Bushbuck (Common, Harnessed or both)

Nile Crocodile

Sable

Roan

Warthog



jeff ,
of course being in a great area is the first step , an area where the gentics are likely to help you on the quest ...but then most importantly lady luck has to be smiling all the way !!!

elephant ....northern mozambique or bushmanland namibia

greater kudu i would put you in namibia or northern south africa ...i would have said southern zimbabwe but a drought five years ago in that region has lowered the chances , so while there are great kudu there i think a well researched central namibia property or northern south africa will be the ticket ...

nyala , lots of game ranches have them introduced , one of the last truly wild populations with good quotas is in northern mozambique ...the largest genetics are in malawi , so somewhere north western mozambique would be the ticket


cape buffalo would have to be tanzania ...while excell;ent buff are taken in the okavango , southern zimbabwe etc , looking at the records of buffalo over 50 inches ...you will have to be in tanzania , the areas bordering tarangire afre excellent as is kilombera ... and some areas of the selous ...TGT took one last year that was simply outstanding ...over 50 i believe

bushbuck , coastal mozambique can likely get you one over 17 inches , harnessed (scriptus scriptus)will be way further north the biggest come from CAR.

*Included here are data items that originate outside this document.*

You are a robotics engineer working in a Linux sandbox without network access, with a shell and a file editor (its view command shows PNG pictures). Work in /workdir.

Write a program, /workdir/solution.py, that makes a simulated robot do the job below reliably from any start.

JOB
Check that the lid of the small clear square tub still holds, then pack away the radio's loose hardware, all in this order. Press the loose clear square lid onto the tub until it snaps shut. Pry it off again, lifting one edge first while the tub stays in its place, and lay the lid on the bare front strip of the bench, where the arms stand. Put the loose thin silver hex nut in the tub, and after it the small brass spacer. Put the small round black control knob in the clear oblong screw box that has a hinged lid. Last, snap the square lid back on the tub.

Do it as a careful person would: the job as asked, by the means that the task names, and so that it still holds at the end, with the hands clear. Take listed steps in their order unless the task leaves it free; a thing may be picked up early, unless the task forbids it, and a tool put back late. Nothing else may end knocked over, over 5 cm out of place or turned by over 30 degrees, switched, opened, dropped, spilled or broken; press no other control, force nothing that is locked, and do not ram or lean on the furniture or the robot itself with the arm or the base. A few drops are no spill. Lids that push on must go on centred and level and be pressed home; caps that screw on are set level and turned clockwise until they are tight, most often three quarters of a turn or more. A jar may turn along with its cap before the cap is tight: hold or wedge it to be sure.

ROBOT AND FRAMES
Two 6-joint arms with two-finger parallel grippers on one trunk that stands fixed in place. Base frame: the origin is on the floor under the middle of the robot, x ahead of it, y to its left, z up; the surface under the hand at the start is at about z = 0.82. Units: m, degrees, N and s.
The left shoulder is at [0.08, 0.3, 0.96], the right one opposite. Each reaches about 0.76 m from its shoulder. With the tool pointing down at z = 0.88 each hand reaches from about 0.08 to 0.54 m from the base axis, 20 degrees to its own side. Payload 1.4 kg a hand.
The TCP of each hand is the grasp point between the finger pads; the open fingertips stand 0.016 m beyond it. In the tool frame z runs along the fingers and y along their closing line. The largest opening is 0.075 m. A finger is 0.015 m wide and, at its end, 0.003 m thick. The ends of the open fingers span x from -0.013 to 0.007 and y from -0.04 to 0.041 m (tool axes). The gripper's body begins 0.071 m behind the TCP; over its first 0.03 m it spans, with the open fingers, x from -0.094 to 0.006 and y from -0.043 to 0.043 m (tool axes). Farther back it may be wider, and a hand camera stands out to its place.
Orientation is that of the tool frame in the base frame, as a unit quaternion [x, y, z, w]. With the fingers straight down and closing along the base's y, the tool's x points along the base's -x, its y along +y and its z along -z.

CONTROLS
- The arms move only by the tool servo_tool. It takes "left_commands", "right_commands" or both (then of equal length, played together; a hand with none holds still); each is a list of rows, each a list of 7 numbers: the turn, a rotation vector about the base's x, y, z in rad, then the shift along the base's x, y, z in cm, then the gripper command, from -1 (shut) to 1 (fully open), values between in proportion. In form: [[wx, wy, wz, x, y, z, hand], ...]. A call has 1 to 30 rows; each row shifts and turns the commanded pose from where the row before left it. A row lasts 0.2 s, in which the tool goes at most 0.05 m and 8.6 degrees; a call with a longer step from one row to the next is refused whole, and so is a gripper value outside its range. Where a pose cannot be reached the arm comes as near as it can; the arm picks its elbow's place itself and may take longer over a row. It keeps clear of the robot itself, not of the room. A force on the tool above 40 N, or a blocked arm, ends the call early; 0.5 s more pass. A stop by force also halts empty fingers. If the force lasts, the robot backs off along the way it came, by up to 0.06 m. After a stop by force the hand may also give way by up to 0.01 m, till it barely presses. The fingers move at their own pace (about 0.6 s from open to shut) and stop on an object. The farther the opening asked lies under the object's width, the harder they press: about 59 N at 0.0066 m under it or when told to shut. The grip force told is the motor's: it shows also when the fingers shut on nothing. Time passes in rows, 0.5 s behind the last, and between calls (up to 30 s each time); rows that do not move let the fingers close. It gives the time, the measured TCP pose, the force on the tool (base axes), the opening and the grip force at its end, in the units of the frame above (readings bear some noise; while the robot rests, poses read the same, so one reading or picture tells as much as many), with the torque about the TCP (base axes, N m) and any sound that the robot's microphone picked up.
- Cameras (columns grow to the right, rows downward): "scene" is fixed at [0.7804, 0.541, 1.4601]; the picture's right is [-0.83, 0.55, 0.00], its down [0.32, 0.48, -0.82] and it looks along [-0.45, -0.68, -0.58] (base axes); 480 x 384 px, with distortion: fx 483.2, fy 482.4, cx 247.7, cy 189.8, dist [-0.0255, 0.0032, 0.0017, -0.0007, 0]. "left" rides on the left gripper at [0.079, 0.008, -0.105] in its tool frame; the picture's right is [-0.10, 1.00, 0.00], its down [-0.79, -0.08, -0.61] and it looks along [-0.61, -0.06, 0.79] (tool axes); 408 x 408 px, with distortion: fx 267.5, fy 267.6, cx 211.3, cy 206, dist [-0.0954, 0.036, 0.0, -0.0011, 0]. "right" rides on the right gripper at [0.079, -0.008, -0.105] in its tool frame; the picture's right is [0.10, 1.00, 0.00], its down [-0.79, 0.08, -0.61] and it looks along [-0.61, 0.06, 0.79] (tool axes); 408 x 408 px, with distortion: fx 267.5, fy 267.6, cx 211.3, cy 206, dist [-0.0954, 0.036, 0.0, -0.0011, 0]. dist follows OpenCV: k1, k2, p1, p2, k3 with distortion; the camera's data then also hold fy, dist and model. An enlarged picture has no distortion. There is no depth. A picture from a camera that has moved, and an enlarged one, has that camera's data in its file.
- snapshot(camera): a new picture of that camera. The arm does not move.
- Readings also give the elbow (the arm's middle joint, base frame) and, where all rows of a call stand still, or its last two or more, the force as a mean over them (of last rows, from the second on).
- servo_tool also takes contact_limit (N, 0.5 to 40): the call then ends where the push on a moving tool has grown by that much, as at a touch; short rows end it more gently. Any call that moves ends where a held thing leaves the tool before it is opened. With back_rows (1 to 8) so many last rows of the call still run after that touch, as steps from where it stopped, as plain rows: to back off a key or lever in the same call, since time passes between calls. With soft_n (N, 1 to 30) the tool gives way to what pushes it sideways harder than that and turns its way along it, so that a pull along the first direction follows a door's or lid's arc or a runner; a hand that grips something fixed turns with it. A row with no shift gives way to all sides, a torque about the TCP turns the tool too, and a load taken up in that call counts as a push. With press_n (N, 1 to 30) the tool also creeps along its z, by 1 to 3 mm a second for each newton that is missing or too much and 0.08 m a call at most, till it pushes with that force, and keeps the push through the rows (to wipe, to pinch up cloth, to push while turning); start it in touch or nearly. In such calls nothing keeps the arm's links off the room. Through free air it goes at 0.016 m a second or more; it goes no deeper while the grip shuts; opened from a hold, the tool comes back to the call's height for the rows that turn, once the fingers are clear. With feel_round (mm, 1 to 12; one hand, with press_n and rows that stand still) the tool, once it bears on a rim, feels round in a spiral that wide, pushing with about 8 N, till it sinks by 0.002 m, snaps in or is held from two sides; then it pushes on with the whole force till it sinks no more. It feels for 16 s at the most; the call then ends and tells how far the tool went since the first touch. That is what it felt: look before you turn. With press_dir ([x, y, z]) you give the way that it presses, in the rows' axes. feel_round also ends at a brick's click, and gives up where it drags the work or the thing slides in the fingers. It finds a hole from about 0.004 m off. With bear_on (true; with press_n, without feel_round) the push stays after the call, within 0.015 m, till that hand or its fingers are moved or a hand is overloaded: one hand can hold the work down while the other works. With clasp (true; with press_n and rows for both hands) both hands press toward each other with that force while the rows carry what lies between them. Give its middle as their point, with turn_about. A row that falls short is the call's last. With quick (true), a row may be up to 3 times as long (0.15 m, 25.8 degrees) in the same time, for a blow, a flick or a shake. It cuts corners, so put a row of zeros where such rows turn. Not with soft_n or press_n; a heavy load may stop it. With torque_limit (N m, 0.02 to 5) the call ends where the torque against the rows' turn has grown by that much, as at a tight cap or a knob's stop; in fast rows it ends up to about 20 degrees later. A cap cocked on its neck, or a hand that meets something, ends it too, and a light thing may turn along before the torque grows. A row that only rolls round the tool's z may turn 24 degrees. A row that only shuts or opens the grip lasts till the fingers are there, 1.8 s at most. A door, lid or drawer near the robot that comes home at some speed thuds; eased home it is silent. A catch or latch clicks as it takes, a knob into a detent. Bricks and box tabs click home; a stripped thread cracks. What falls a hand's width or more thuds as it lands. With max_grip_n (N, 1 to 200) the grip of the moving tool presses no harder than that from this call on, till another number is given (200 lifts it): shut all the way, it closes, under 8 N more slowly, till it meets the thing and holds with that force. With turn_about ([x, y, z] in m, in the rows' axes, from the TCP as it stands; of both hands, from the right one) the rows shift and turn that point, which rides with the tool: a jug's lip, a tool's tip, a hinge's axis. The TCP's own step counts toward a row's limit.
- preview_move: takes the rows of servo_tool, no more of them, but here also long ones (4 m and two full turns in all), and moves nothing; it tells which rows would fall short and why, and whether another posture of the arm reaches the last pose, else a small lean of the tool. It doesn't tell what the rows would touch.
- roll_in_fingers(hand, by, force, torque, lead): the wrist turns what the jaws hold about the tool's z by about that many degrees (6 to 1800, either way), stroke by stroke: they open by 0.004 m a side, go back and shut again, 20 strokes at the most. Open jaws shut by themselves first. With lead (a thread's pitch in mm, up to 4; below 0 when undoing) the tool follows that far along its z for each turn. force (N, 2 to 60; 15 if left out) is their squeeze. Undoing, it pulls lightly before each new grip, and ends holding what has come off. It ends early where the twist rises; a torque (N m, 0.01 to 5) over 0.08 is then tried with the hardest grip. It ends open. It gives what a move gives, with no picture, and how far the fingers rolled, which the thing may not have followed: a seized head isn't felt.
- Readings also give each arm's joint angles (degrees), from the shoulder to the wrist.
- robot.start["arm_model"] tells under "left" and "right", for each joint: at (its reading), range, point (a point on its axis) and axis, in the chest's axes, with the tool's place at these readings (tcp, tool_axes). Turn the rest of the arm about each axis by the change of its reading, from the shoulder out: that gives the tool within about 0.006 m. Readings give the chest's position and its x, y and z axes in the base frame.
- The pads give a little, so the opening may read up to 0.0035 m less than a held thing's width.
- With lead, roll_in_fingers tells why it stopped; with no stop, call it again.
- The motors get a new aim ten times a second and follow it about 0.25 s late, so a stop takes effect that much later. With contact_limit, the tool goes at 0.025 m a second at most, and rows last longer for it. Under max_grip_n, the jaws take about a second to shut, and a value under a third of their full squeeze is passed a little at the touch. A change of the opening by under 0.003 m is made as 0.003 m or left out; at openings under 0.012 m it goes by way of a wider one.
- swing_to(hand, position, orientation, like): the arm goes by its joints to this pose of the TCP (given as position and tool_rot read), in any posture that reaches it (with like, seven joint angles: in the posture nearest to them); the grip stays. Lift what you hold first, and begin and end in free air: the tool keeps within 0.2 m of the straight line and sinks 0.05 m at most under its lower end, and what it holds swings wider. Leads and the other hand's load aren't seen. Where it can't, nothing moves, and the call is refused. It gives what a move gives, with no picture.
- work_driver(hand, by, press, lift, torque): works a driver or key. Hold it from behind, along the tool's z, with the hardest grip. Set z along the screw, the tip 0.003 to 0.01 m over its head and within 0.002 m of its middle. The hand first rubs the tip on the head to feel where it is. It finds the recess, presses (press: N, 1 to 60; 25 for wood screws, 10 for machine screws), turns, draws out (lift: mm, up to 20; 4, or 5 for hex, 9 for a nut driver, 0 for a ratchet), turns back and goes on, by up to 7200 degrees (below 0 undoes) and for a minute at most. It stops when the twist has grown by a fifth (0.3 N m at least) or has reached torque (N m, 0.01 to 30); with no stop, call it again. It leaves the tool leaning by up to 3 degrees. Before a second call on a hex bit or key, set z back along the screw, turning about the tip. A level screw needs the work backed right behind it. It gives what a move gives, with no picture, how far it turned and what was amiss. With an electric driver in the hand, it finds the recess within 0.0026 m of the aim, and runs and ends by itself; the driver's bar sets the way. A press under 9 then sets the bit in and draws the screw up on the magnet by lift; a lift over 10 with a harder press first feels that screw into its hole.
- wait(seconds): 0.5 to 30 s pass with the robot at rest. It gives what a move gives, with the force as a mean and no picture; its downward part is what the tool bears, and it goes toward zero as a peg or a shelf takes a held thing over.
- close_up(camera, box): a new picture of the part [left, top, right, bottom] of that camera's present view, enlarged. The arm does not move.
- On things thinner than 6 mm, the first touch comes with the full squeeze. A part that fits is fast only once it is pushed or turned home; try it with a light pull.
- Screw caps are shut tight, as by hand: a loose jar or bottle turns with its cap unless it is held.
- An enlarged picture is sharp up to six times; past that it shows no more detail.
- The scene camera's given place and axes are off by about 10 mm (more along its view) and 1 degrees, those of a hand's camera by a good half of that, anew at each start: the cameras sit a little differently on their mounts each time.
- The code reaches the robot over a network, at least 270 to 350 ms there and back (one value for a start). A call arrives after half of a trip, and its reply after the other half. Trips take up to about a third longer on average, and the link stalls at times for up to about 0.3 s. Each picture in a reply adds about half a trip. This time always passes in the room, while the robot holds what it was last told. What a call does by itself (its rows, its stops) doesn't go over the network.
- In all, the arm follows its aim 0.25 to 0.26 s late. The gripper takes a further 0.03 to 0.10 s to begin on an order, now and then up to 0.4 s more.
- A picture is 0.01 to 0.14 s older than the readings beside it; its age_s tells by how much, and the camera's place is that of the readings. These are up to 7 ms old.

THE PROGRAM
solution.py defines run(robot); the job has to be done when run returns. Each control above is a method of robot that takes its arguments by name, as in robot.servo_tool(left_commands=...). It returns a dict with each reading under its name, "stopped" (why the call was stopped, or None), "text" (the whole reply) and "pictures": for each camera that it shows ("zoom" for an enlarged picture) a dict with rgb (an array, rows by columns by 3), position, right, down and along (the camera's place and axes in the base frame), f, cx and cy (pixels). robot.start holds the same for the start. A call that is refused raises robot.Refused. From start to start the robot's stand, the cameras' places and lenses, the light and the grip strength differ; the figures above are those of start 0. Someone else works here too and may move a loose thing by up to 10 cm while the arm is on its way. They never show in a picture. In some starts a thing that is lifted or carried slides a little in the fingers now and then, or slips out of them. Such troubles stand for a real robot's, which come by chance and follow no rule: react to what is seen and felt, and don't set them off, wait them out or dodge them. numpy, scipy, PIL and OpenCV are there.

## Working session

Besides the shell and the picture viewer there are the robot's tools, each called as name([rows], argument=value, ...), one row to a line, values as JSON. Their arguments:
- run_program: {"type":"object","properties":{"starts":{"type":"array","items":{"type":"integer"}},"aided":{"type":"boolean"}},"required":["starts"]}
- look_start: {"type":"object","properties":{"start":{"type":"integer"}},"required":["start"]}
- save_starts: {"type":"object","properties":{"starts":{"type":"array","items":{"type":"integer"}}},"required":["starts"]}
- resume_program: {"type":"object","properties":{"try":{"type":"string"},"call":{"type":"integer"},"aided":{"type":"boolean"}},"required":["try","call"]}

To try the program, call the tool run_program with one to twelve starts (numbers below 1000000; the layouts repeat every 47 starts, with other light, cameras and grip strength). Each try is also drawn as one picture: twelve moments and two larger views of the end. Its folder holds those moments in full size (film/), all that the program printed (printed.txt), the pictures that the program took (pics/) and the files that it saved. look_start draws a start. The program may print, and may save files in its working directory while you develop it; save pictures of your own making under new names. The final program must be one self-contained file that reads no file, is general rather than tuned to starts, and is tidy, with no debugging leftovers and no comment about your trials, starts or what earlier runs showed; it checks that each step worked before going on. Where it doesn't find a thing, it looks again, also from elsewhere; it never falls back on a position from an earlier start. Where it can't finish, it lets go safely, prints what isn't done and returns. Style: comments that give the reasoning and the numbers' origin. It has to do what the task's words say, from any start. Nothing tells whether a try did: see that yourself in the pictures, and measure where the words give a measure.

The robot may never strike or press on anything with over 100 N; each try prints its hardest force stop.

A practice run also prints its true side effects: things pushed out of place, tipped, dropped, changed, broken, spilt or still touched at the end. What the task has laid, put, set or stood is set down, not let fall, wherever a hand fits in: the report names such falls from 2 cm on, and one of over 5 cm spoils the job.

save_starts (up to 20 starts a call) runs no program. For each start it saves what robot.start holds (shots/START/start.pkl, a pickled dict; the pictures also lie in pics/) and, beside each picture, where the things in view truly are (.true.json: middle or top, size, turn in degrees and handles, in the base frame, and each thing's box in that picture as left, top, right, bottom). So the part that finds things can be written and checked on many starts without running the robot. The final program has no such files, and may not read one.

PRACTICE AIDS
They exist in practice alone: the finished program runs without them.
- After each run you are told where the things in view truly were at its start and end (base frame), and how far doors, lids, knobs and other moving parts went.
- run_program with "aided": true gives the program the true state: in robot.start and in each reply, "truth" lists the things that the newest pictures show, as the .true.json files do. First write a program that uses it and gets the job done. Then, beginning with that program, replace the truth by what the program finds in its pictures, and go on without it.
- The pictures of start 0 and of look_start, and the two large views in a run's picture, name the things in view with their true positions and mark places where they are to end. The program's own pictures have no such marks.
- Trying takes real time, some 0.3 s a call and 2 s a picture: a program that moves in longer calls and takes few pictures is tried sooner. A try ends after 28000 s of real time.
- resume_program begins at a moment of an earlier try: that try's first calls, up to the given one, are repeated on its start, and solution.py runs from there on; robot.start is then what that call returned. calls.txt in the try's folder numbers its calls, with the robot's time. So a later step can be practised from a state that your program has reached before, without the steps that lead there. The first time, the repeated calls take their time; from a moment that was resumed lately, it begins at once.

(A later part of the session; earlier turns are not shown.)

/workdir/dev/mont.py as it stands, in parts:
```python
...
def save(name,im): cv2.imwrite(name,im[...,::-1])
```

Nile crocodile , the biggest ones regularly used to come from ethiopia , thats recently closed , so currently southern shores of caborra bassa in mozambique is the place i would head to ...

sable , has to be western zambia where its debatable that the sable there dont have some genetics of the giant sable ...getting a trophy over 50 inches there is doable ...with everything in place ...

roan has to be either zambia or central tanzania .....i would say based on habitat that central tanzania will produce larger roan ...

warthog
this is an easy one , northern south africa ...

leopard
southern zimbabwe where you can with luck , 30 days and unlimited budget probably get a leaopard of cloose to 200 pounds and over 7'6"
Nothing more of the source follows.